I'm supposed to be meeting up today with the Berkeley graduate student, who finally called me on Thursday night. He invited me to a museum and I told him I had reserved seats to see Amos Oz speak and he was welcome to be my plus-one. But it's already 2:00 and I haven't heard from him yet. What gives?

Thursday, May 18, 2006

things nature engineers

I was on the Caltrain coming home from work, rocking out to Pavement and reading Microserfs, the amazing 1995 Douglas Coupland novel I am currently obsessed with, so I was pretty into what I was doing and it's astounding that i even noticed something moving in my hair, on which my eyes suddenly focused -
3/4 of an inch long, black and red and yellow with white tufts of spiky fur -

a caterpillar!
(in my hair!)

I didn't scream, just jumped up and yelped quietly...nobody even noticed.
It was especially strange because I hadn't even walked close to any trees or leaned back on anything. All I did after the office was go to the pharmacy.
My first impulse was to assume it might be poisonous, since the last accessed mention of a caterpillar in my recent memory file was Vincent talking about the poisonous caterpillars in his apartment in Japan.
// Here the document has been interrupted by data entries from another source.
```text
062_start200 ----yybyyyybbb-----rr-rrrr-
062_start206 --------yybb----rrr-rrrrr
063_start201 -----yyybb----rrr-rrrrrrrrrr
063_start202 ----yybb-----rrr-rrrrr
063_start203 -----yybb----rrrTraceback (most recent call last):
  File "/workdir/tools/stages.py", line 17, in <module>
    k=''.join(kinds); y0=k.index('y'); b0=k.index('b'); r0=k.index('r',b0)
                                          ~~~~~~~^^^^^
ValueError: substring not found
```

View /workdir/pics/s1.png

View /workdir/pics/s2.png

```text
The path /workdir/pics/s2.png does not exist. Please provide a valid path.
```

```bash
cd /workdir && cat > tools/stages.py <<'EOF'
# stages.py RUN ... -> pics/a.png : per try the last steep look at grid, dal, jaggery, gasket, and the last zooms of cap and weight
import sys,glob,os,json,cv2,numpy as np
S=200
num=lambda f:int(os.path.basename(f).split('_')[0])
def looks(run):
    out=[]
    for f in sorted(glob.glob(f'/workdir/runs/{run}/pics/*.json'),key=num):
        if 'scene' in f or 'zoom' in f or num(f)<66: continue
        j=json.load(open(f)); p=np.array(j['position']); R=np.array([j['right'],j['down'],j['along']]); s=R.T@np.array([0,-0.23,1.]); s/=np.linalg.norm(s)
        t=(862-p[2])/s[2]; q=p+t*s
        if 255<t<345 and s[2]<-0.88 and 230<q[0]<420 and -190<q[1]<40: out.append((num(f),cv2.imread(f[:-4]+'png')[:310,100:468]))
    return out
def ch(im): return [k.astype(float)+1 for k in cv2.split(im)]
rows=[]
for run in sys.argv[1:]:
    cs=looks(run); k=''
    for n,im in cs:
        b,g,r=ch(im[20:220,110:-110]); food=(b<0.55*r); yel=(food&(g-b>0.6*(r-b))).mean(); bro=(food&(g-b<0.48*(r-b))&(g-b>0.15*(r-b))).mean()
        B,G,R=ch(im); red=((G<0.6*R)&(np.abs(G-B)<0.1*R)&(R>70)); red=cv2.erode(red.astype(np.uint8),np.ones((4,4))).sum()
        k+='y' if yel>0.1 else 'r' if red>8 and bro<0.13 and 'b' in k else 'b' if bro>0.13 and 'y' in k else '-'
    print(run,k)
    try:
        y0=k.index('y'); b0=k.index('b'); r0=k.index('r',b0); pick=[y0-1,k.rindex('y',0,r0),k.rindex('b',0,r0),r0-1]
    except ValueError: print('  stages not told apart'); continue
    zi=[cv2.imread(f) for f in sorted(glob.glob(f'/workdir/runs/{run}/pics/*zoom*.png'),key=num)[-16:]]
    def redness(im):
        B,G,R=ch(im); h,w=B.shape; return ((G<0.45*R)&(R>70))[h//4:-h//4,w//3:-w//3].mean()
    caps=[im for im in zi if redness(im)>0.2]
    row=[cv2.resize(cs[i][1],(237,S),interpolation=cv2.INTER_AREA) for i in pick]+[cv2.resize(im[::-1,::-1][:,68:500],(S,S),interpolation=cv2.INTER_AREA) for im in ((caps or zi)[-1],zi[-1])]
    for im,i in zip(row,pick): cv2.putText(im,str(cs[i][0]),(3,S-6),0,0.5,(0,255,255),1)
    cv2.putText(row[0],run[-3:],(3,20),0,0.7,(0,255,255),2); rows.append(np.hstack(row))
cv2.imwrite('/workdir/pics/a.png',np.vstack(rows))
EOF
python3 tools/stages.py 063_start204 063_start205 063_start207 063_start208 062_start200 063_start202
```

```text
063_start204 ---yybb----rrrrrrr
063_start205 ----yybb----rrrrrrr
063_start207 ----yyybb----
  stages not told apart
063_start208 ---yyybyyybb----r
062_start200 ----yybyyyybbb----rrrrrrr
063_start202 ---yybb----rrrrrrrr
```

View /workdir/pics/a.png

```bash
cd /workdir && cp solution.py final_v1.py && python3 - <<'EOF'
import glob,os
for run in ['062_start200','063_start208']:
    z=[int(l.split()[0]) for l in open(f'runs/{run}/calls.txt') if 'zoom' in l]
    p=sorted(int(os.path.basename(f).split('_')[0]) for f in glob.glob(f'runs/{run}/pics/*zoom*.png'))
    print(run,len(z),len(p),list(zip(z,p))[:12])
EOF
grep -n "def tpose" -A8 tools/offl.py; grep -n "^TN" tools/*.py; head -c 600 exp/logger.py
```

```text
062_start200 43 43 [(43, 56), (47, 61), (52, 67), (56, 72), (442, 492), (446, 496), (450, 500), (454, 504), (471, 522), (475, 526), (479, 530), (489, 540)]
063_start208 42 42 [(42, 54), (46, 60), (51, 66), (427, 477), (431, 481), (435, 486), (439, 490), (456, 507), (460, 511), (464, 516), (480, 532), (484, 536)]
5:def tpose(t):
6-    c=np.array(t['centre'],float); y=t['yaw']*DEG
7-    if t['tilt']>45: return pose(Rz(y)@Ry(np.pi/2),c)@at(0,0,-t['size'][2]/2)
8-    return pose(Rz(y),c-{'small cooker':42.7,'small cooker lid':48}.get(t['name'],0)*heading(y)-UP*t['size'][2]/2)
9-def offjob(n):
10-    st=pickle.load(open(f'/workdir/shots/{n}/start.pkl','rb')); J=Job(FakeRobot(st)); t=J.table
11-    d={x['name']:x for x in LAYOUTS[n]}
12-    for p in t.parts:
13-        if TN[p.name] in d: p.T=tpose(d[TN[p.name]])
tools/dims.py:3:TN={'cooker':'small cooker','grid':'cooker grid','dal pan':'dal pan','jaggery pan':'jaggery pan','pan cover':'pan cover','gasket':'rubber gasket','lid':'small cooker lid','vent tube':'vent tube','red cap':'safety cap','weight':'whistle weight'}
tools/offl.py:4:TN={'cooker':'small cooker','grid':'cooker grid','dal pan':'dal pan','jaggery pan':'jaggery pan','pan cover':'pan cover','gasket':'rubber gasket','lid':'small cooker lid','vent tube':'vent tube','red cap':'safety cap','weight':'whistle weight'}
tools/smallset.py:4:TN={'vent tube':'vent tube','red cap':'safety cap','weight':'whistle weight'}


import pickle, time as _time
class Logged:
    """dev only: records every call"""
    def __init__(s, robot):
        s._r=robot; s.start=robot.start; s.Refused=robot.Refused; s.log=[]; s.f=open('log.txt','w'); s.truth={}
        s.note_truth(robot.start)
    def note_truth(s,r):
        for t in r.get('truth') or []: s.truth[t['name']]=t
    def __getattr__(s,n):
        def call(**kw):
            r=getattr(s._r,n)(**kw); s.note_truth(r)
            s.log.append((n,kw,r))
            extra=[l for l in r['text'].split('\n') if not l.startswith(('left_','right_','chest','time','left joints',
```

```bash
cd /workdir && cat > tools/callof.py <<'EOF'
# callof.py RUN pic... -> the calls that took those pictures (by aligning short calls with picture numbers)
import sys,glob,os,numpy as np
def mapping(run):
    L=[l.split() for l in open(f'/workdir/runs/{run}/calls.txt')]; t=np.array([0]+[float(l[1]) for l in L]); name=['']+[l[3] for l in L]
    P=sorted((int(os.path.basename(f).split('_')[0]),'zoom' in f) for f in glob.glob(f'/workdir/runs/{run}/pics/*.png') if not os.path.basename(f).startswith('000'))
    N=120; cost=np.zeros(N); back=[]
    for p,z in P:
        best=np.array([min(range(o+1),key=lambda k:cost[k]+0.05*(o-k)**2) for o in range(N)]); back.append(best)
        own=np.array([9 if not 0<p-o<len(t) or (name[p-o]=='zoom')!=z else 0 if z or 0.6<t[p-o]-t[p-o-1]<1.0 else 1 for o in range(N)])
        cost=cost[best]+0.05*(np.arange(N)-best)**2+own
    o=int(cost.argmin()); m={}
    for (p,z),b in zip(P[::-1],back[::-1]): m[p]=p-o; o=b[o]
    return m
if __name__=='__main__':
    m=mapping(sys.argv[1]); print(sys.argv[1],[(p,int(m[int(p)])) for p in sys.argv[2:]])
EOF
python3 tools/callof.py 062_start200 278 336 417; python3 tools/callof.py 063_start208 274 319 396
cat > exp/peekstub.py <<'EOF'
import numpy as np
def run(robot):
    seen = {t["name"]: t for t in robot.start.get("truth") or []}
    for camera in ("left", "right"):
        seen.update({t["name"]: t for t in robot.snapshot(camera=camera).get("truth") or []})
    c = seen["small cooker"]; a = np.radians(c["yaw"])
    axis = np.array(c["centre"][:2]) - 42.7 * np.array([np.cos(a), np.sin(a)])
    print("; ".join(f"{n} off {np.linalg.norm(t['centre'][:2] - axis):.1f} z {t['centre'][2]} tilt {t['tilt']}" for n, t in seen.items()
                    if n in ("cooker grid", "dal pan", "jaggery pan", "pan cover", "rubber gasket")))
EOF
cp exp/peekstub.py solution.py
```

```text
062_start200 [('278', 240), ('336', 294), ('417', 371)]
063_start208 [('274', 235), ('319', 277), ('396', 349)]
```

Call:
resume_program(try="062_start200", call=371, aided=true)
Even though, logically, this caterpillar was from Palo Alto, and city council would never let a thing like that exist within town limits.
I was fumbling for a tissue or something and realized I really didn't want to kill that big goop-filled furry guy in my hair, and plus - I'm a vegetarian!
I found an e-mail printout from my dentist in my bag and tried to maneuver it but it was too close to eye-level to focus on, so I turned to the poor guy behind me on the train and talked to him until he took his headphones off.
"Uh, excuse me, this is going to sound a little weird but there's a caterpillar in my hair, could you help me out?"
I tried to hand him the paper but he just fished it out with his fingers and plopped it down on my laser paper.
Several headphoneless people were laughing like crazy.
A guy in the back of the train said I should just throw it down on the luggage rack, but I said I didn't want to kill it.
He made some jokes about keeping it till it became a butterfly and other things, but I said I didn't want to kill it if it had come this far. I watched it crawl, curl, sit still, arch and slither for a couple of minutes. When we started to slow down before Hillsdale, I went downstairs and asked a stranger who was detraining to put it down in a safe place for me. He got a big kick out of it too, but not as much as the guy in the back of the train.
When I sat back down he started to joke about how it was a Stanford butterfly, and wouldn't be used to the Hillsdale environment, but I said at least I gave it a shot. We made a few more jokes about hitchiking caterpillars, shopping caterpillars, documentary-star butterflies and otherwise intelligent caterpillars, but in the end exhausted all material. Connecting with a stranger is only possible to a certain point without additional excuses or lowered inhibitions.
As for the caterpillar - I trust the kindness of strangers at least allowed him another honest shot at this crazy life.

Tuesday, May 16, 2006

low-impact dating

My ex-boyfriend left San Francisco today to relocate to Big Sur. I think both of us were relieved that now the most essential elements for drama – proximity, history, emotions – would be all but removed and the drama could fizzle out.
I will argue to the end that since I have already formed a successful friendship with my ex-ex-boyfriend that I am capable of it and not at fault for our inability to in this scenario, but he always used to say it takes two to tango. I don’t think I’m difficult, but I am a sucker, and emotional and a pushover. My ideals in these situations are now long gone.
So bon voyage, ex-boyfriend. I wish you the very best living in the forest, as you incessantly told me you preferred over living in what I think is the best place ever. Please, let’s let this be the end of drama between us, because, among other reasons, it’s just not convenient or practical anymore. And I am a busy girl.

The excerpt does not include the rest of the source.